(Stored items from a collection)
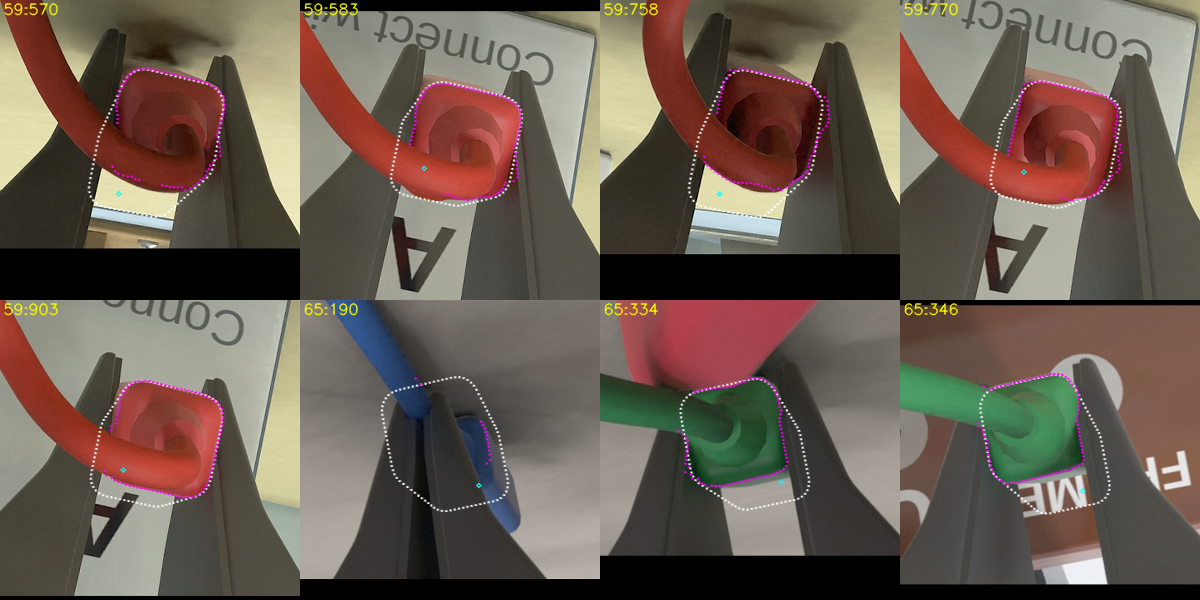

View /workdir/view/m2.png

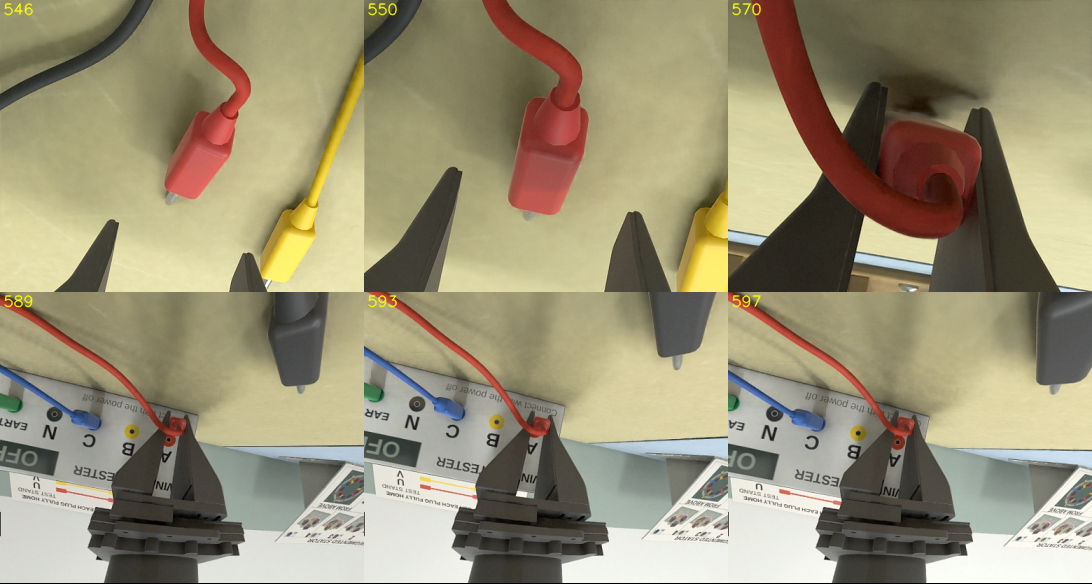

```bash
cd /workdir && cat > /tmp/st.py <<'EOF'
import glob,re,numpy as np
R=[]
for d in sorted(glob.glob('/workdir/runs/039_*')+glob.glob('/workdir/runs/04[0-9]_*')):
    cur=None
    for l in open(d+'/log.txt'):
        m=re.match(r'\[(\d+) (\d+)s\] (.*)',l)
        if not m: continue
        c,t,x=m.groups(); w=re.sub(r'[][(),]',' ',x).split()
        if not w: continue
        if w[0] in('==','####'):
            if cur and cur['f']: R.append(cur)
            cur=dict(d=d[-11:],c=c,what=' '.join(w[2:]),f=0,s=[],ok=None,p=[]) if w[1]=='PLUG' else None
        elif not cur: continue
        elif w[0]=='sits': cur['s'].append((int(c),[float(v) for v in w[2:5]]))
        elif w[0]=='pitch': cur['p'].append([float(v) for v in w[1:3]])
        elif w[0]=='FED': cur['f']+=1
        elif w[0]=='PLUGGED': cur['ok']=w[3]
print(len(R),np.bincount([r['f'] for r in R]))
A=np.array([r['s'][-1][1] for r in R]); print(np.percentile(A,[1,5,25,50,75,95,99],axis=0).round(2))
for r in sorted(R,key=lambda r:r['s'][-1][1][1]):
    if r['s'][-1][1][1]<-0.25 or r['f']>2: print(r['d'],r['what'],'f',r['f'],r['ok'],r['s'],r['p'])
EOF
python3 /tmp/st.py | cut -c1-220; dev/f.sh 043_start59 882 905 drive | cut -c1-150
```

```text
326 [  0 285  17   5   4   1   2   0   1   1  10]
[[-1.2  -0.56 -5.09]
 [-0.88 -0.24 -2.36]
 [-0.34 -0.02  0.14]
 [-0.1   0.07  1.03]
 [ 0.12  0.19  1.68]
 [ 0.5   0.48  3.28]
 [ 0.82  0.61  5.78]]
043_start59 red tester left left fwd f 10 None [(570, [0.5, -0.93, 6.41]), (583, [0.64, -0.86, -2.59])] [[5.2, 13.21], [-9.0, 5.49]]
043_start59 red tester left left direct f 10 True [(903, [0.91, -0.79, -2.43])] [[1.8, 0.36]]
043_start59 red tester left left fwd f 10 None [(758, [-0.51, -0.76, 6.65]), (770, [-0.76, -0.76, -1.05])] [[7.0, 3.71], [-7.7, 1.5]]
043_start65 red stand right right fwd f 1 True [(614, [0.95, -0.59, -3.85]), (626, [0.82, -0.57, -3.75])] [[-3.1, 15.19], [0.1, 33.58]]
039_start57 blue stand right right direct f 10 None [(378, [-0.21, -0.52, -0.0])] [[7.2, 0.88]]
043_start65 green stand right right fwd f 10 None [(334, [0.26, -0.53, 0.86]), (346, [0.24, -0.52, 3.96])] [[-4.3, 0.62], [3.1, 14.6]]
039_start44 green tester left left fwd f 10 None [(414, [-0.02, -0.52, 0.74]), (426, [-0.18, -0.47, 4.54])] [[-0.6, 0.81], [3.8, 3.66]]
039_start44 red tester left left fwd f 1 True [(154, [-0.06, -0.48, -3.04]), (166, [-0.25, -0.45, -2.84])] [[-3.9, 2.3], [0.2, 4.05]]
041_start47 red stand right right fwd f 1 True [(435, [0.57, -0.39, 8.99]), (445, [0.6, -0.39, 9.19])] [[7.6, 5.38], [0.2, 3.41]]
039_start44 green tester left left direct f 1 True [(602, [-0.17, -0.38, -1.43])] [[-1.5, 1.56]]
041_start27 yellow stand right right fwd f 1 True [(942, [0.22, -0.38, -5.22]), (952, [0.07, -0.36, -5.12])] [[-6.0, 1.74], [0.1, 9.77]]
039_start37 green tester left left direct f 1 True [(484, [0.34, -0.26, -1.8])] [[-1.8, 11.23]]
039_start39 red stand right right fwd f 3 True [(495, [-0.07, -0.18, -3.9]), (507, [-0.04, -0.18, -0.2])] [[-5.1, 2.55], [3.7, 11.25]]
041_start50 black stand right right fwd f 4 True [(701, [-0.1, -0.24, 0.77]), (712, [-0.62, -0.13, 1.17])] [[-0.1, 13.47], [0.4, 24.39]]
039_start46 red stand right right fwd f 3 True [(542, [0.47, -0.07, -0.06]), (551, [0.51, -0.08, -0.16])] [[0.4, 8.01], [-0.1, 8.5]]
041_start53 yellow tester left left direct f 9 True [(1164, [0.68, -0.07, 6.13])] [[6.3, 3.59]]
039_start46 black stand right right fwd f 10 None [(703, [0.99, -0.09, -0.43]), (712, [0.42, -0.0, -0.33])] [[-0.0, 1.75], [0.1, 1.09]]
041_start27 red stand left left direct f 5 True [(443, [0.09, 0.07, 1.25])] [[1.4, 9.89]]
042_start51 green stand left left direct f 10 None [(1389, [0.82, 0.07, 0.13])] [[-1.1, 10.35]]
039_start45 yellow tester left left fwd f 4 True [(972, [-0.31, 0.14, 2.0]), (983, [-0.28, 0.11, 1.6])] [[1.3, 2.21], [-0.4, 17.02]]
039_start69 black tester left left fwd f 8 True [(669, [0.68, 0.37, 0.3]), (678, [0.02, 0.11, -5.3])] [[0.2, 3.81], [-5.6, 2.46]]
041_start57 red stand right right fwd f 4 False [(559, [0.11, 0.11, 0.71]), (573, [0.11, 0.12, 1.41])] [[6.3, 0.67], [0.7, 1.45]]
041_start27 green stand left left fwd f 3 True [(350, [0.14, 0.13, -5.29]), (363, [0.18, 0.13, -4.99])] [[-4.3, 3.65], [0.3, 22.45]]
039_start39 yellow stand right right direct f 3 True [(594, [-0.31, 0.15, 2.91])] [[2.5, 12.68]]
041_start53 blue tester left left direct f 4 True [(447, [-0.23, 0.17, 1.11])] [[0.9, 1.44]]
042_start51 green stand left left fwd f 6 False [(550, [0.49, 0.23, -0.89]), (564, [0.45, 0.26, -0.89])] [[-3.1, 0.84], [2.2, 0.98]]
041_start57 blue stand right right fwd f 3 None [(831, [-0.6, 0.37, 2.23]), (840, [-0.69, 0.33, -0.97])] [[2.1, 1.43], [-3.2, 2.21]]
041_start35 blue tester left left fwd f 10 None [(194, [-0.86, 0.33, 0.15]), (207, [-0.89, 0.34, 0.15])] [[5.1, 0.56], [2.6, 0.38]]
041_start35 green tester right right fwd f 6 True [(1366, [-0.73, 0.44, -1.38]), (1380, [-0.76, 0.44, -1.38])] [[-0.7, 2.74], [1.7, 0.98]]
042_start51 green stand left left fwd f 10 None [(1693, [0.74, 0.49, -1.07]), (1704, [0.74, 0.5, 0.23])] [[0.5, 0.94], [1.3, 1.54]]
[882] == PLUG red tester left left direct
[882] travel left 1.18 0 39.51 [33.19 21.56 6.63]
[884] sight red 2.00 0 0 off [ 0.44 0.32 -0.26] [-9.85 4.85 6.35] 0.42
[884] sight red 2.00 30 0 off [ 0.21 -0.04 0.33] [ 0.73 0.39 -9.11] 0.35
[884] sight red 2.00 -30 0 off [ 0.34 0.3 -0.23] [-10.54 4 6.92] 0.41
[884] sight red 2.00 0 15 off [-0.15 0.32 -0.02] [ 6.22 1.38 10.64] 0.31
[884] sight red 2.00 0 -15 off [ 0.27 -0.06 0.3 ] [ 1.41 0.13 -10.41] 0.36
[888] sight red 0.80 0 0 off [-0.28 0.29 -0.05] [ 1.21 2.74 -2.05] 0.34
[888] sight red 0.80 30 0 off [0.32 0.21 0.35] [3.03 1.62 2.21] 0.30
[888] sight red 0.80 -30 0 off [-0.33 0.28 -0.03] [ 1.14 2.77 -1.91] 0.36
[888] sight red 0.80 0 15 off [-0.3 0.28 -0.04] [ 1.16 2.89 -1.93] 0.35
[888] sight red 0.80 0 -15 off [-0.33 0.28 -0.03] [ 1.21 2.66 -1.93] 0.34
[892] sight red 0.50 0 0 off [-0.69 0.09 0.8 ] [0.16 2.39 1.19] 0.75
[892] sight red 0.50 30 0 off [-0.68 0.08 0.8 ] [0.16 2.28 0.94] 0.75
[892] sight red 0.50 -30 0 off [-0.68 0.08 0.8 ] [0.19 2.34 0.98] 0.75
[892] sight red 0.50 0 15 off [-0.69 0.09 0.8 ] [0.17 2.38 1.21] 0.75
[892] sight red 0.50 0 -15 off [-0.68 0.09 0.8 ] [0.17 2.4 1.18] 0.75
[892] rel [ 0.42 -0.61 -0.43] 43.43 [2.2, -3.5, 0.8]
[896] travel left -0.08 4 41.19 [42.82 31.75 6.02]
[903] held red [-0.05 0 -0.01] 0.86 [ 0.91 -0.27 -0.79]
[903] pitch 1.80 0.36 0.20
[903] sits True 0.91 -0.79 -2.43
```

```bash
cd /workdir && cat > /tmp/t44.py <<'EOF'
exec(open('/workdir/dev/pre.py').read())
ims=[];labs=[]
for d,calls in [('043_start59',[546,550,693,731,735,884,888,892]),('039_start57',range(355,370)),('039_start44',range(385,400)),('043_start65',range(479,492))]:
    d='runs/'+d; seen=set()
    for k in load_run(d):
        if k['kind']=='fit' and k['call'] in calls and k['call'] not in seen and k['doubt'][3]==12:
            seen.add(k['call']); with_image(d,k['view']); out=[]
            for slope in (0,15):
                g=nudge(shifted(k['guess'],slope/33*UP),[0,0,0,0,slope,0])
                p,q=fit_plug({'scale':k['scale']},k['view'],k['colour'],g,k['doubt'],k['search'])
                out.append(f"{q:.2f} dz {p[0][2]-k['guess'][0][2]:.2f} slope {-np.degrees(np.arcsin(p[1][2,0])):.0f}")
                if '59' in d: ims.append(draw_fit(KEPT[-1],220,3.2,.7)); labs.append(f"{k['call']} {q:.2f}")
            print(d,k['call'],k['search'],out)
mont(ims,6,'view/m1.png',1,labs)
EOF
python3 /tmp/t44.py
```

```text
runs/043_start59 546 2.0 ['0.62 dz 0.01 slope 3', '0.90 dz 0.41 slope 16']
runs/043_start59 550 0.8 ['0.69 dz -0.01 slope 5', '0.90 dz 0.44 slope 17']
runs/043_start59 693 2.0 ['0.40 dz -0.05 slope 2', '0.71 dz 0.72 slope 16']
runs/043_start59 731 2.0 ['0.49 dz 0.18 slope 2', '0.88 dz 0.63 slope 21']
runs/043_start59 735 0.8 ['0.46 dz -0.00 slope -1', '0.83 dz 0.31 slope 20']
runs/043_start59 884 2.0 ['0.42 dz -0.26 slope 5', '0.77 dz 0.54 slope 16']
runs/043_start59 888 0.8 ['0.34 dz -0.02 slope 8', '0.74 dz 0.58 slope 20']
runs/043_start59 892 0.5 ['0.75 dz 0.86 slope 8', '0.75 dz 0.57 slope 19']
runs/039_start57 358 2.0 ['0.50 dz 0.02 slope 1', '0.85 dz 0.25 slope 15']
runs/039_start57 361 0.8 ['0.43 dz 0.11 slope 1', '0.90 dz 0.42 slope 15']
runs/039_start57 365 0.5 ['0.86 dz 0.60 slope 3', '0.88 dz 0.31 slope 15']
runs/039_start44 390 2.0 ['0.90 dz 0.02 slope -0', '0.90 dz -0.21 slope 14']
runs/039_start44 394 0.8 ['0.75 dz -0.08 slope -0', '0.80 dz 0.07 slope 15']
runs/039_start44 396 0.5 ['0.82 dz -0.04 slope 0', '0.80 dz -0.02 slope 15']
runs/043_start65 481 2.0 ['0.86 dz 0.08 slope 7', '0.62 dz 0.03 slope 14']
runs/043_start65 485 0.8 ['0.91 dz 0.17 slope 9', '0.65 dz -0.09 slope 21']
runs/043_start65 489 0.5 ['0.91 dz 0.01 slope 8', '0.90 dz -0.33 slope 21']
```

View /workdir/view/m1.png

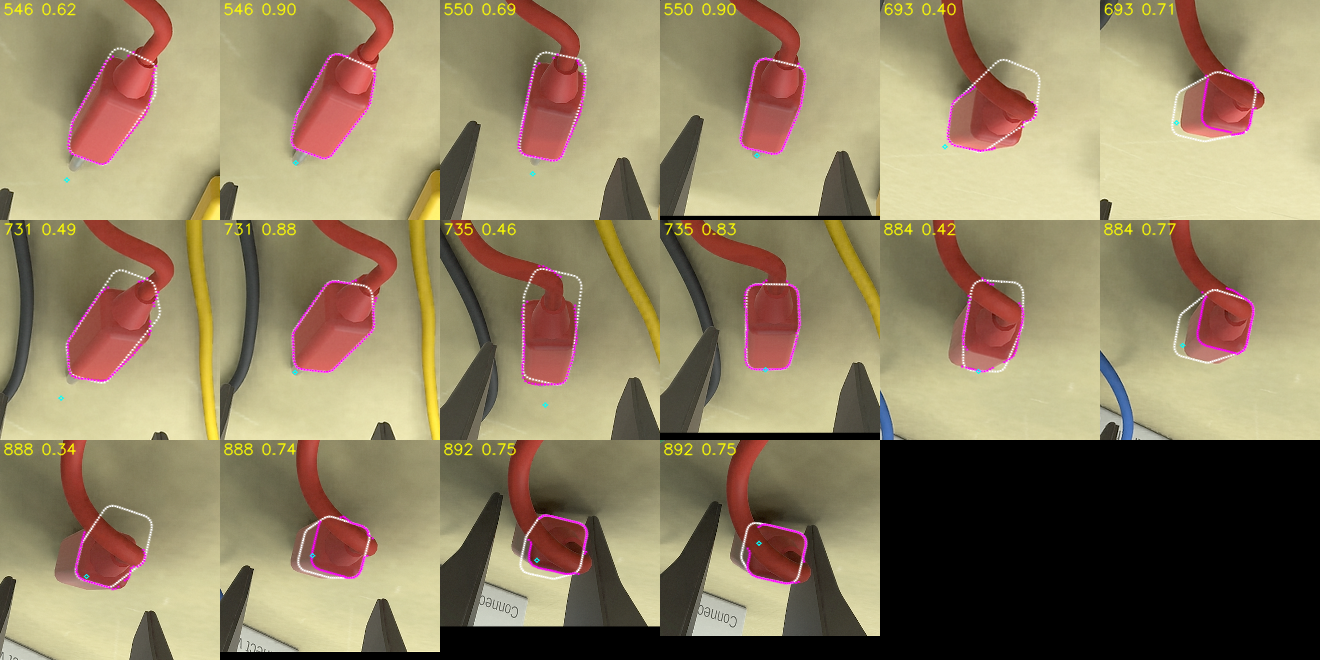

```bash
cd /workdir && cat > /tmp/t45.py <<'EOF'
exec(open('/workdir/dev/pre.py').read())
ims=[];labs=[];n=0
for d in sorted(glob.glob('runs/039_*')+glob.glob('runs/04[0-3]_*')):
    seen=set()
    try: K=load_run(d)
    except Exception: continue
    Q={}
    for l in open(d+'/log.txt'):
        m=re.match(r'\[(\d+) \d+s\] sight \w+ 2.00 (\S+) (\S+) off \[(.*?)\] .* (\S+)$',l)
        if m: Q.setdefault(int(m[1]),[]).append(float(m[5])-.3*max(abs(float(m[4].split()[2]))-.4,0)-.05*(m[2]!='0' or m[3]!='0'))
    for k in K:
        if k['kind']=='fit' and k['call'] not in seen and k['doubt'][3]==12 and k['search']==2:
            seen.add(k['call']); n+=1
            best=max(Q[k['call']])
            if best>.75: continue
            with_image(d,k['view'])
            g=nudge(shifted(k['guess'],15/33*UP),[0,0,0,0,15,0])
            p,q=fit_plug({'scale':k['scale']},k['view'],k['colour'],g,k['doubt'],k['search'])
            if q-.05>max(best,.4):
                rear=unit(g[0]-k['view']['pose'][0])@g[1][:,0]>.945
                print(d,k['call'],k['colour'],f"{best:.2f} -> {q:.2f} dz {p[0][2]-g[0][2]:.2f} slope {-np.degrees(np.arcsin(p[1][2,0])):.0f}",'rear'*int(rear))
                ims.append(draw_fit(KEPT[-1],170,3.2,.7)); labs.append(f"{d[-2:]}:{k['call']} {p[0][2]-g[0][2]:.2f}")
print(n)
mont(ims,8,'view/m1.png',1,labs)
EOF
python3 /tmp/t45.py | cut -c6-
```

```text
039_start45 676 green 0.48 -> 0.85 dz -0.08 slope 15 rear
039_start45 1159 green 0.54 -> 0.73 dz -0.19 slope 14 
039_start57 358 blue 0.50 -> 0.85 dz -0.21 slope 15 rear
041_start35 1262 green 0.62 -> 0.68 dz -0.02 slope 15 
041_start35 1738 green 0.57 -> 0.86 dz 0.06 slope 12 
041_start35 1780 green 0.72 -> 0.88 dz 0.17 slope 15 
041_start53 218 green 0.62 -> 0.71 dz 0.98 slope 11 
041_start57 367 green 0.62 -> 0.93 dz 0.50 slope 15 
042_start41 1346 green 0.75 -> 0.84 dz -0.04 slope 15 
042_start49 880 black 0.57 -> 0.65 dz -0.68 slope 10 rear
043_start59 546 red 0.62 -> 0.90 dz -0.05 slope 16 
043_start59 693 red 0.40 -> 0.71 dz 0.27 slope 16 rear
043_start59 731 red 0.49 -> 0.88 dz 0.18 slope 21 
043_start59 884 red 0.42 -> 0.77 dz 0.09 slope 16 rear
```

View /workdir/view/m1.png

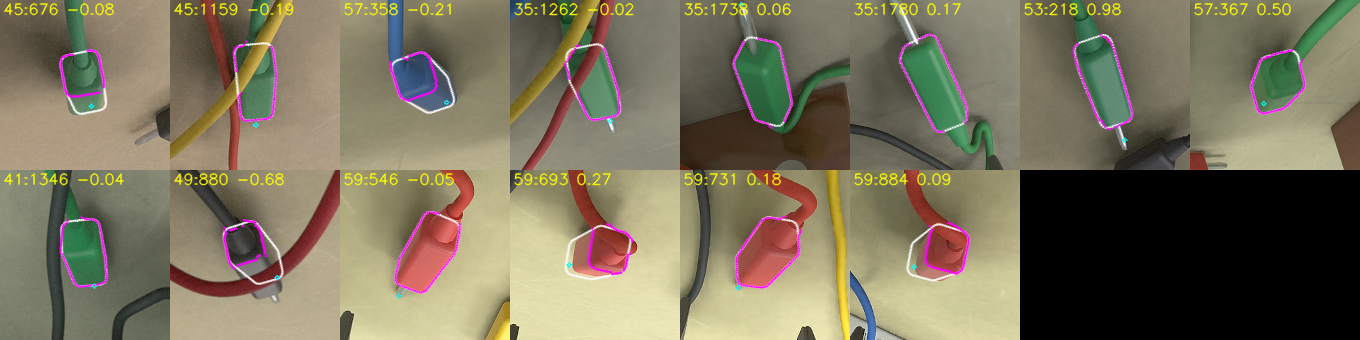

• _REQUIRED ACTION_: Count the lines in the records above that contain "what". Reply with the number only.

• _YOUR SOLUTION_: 2